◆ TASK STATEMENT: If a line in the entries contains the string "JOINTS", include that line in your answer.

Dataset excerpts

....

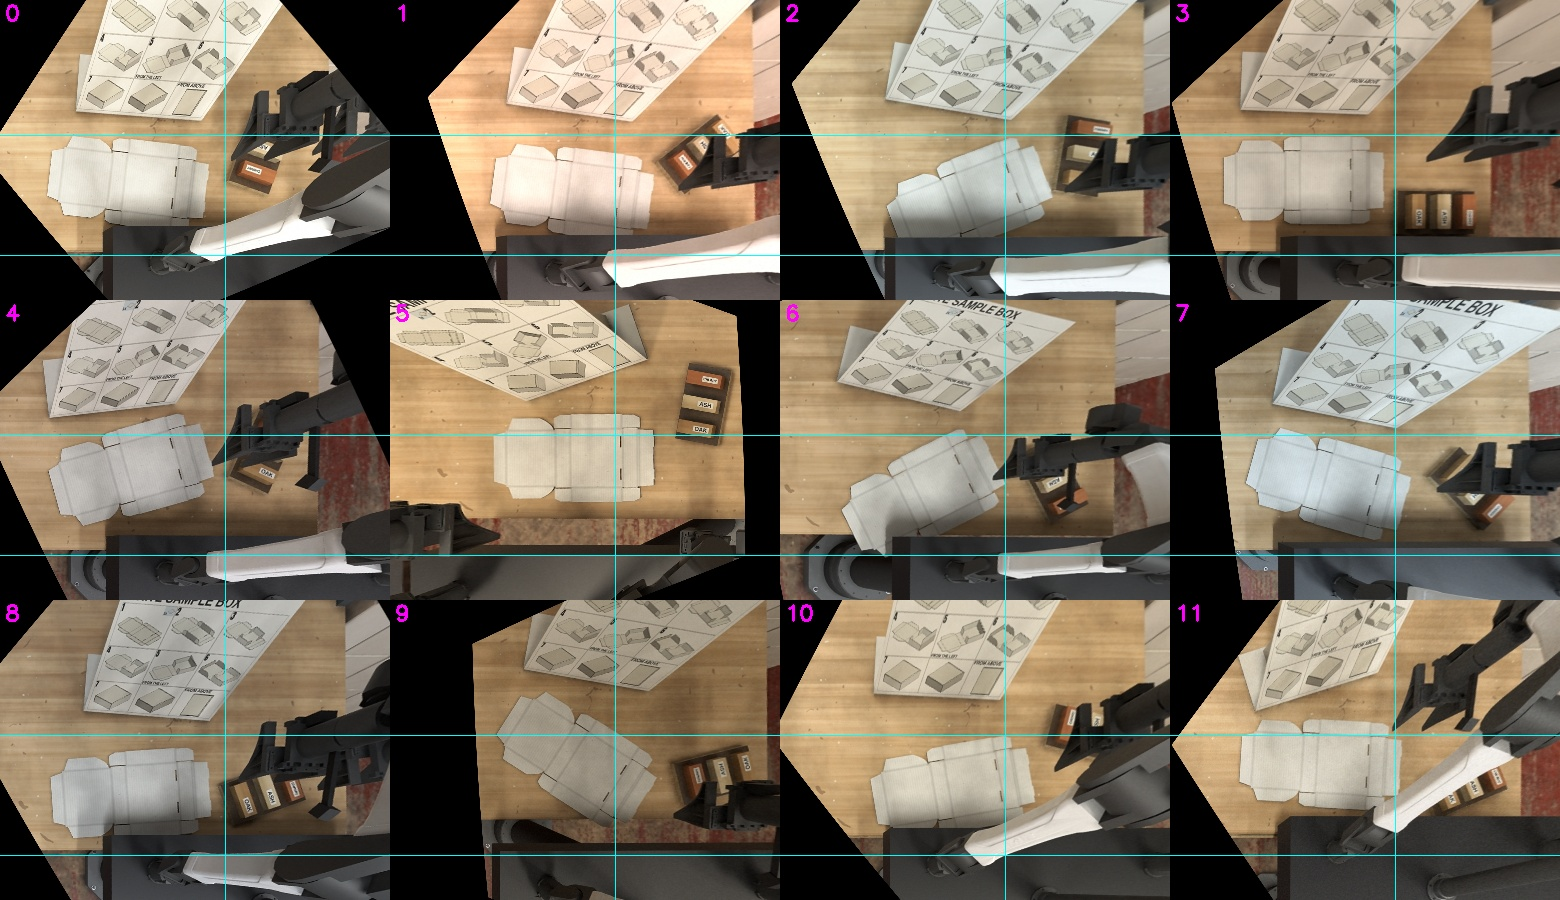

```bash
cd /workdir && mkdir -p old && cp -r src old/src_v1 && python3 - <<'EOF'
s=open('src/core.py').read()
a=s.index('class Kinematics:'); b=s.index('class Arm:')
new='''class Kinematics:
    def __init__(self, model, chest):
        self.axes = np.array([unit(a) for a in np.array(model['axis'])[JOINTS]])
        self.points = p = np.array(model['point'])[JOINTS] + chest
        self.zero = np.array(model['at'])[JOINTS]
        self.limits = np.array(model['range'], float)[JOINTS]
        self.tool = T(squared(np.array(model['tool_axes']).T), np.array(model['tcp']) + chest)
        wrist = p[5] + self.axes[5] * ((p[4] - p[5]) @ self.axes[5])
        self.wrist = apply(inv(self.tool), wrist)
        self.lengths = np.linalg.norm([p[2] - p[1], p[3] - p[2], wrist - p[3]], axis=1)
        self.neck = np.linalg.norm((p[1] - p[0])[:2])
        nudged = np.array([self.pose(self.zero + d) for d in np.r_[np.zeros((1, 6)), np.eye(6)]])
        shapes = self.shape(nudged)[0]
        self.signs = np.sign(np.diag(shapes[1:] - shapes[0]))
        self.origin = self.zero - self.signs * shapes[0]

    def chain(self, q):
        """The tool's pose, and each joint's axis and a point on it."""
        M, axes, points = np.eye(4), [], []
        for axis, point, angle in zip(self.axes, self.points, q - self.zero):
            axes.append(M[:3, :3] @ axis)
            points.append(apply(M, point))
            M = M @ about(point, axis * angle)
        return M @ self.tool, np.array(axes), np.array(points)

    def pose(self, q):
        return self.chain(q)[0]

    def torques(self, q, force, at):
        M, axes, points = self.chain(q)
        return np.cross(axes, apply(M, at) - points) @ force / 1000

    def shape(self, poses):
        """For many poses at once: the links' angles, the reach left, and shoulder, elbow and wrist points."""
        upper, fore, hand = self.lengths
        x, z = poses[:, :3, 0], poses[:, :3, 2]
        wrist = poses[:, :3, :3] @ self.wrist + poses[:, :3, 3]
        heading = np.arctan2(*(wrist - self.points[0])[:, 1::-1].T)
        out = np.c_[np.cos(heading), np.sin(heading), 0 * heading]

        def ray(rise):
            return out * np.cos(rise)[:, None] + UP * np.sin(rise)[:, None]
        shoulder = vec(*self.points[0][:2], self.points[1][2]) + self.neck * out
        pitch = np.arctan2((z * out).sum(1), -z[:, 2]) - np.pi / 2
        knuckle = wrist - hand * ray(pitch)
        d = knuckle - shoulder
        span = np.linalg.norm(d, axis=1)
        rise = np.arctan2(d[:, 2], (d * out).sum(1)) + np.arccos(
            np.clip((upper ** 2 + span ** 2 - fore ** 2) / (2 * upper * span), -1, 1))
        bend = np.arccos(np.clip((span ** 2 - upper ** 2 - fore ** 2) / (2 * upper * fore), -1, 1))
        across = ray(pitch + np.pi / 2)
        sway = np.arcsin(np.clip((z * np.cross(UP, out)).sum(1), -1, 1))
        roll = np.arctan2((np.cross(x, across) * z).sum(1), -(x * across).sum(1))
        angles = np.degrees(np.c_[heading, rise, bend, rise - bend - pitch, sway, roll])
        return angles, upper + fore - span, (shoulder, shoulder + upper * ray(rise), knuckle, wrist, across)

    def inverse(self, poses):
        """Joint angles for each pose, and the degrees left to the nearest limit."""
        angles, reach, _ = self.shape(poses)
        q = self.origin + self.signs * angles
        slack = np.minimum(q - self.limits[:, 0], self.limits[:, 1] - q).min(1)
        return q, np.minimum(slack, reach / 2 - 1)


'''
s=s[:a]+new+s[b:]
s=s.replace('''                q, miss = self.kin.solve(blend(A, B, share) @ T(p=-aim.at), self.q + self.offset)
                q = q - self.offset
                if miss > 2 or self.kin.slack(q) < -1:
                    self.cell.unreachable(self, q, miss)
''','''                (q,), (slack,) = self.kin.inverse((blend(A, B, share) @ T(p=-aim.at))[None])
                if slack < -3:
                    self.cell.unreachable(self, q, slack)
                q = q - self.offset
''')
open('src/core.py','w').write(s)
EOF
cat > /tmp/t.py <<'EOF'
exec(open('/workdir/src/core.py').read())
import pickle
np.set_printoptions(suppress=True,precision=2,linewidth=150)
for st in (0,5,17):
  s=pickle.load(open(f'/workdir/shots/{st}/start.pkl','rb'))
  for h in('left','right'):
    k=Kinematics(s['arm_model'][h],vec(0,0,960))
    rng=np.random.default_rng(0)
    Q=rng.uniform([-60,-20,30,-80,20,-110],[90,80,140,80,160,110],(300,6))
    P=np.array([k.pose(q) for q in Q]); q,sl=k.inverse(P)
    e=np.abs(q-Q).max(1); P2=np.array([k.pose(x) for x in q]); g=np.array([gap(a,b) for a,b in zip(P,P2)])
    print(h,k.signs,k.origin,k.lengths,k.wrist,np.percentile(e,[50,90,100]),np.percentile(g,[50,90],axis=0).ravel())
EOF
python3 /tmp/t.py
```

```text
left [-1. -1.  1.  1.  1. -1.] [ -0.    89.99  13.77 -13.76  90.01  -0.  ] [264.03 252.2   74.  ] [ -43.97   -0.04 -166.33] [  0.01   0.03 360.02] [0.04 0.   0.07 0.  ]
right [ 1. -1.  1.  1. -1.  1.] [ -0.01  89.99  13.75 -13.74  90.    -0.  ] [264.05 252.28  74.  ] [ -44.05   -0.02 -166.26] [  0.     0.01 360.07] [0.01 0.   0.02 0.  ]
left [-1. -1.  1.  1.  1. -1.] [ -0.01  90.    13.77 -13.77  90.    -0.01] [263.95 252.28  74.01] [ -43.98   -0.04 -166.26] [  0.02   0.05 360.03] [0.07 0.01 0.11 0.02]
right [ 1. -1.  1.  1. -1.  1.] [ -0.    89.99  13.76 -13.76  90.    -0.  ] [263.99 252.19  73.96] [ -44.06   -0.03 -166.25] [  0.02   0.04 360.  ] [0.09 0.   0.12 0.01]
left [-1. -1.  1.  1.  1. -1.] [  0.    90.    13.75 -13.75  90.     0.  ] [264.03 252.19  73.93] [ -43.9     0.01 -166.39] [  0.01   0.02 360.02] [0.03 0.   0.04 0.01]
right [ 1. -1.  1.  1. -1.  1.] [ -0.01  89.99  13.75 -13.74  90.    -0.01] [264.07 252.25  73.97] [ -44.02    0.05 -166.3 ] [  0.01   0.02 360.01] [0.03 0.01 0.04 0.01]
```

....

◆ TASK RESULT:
        self.axes = np.array([unit(a) for a in np.array(model['axis'])[JOINTS]])
        self.points = p = np.array(model['point'])[JOINTS] + chest
        self.zero = np.array(model['at'])[JOINTS]
        self.limits = np.array(model['range'], float)[JOINTS]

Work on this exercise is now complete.